The specific heat of solids II¶

Exercises¶

Preliminary provocations¶

Why are there only 3 polarizations when there are 6 degrees of freedom in three-dimensions for an oscillator?

The polarization is related to the direction of the amplitudes of the waves with respect to the direction of the wave. In 3D, there are only 3 different amplitude directions possible.
Express the two-dimensional integral $\int\mathrm{d}k_x\mathrm{d}k_y$ in terms of polar coordinates. You can assume rotational symmetry.

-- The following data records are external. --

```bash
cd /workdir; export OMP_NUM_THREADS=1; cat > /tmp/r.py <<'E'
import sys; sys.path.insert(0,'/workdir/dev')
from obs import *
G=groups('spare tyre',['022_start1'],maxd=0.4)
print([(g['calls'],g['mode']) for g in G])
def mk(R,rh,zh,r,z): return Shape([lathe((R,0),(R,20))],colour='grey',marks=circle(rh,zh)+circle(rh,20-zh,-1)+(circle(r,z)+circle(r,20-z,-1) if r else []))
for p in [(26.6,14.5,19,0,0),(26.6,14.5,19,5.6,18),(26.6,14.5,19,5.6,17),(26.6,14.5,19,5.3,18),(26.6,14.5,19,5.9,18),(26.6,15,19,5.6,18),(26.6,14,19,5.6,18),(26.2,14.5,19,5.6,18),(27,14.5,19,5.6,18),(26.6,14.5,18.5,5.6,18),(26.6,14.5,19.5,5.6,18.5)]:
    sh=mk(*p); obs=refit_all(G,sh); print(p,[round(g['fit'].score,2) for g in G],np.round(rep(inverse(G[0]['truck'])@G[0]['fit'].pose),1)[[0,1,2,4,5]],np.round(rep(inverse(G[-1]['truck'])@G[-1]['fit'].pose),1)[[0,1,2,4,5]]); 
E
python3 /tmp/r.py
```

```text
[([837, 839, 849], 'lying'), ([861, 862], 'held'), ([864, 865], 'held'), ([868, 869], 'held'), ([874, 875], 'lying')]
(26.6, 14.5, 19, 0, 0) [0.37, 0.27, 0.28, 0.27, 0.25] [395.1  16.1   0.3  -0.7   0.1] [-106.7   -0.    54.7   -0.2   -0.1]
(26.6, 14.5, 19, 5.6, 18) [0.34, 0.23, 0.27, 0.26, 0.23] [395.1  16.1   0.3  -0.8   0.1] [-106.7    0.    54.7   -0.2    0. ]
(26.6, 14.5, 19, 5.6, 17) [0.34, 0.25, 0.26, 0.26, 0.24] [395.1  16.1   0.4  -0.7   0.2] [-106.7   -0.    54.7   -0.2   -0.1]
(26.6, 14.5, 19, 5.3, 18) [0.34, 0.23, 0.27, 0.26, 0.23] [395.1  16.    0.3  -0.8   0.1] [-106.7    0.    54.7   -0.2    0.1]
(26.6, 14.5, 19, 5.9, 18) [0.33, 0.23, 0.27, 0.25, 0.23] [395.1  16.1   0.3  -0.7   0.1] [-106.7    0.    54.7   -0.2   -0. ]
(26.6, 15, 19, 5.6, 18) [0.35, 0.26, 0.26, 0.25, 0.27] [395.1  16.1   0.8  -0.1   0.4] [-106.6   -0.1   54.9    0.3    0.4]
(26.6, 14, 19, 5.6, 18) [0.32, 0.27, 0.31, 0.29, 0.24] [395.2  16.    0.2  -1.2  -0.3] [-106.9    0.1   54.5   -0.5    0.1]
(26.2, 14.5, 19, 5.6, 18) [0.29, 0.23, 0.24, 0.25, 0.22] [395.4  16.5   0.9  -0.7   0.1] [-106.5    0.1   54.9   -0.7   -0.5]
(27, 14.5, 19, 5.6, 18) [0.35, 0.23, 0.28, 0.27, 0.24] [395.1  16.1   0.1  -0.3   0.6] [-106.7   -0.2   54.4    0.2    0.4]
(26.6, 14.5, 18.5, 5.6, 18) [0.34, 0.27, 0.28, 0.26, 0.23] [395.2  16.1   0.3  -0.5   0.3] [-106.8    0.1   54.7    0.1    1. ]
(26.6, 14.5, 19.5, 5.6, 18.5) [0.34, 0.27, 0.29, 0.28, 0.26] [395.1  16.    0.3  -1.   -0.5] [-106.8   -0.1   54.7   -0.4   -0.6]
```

One can convert the integral as follows: $\int k_x k_y \rightarrow \int_{0}^{2\pi} \mathrm{d} \theta \int_{0}^{\infty} k \mathrm{d} k = 2\pi \int_{0}^{\infty} k \mathrm{d} k$
The Einstein model has a material-dependent frequency $\omega_0 = k_\mathrm{B} T_E/\hbar$ of the quantum harmonic oscillators as a free fitting parameter. What is the material-dependent parameter that plays a similar role in the Debye model?

The Debye frequency $\omega_d$ .
Derive an expression for the shortest possible wavelength in the Debye model it in terms of the interatomic distance $a$ . Hint: assume that the number of atoms is given by $N=V/a^3$ . Discuss if the answer is reasonable.

From the definition of the Debye frequency, one can calculate that the wavelength is of the order of the interatomic spacing: $\lambda = \left(\frac{4}{3}\pi\right)^{1/3} a.$

Exercise 1: Debye model - concepts¶

Consider the probability to find an atom of a 1D solid that originally had a position $x$ at a displacement $\delta x$ shown below:

Describe which $k$ -states are occupied. Explain your answer.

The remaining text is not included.